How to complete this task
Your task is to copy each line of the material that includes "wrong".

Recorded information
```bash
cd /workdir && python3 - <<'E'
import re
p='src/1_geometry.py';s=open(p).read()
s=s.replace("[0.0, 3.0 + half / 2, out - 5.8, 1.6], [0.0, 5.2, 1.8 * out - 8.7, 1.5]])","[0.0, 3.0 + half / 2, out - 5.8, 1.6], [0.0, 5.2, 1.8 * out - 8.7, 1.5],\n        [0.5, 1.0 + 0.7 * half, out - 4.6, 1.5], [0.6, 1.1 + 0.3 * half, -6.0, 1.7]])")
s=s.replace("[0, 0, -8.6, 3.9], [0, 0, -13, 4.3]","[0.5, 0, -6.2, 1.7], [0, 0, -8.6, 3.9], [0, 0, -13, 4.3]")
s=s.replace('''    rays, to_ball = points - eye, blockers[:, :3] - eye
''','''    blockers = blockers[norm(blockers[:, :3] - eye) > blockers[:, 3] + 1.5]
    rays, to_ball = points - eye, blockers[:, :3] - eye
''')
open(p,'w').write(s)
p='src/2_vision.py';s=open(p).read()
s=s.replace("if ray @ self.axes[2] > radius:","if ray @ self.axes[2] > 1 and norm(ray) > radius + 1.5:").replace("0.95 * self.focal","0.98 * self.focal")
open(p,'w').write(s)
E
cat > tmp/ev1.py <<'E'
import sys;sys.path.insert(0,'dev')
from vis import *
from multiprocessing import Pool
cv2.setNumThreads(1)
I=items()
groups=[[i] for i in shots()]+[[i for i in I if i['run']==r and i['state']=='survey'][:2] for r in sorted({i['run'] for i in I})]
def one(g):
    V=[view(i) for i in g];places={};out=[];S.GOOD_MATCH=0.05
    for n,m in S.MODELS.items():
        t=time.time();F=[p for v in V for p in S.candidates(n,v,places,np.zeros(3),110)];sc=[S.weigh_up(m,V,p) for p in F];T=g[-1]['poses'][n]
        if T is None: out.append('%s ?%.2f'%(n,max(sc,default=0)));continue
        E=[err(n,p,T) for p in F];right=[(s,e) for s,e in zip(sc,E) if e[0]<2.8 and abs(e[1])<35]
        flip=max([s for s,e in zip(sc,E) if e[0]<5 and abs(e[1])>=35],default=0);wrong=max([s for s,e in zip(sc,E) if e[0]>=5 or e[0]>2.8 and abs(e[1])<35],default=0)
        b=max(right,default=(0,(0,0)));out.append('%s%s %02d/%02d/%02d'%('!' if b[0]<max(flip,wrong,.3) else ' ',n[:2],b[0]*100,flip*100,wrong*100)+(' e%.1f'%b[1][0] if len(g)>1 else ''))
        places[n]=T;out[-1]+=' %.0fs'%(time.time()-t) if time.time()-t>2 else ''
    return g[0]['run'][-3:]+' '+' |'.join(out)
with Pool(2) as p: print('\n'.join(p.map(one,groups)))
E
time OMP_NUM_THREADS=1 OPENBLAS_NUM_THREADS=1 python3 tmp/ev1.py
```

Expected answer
        flip=max([s for s,e in zip(sc,E) if e[0]<5 and abs(e[1])>=35],default=0);wrong=max([s for s,e in zip(sc,E) if e[0]>=5 or e[0]>2.8 and abs(e[1])<35],default=0)
        b=max(right,default=(0,(0,0)));out.append('%s%s %02d/%02d/%02d'%('!' if b[0]<max(flip,wrong,.3) else ' ',n[:2],b[0]*100,flip*100,wrong*100)+(' e%.1f'%b[1][0] if len(g)>1 else ''))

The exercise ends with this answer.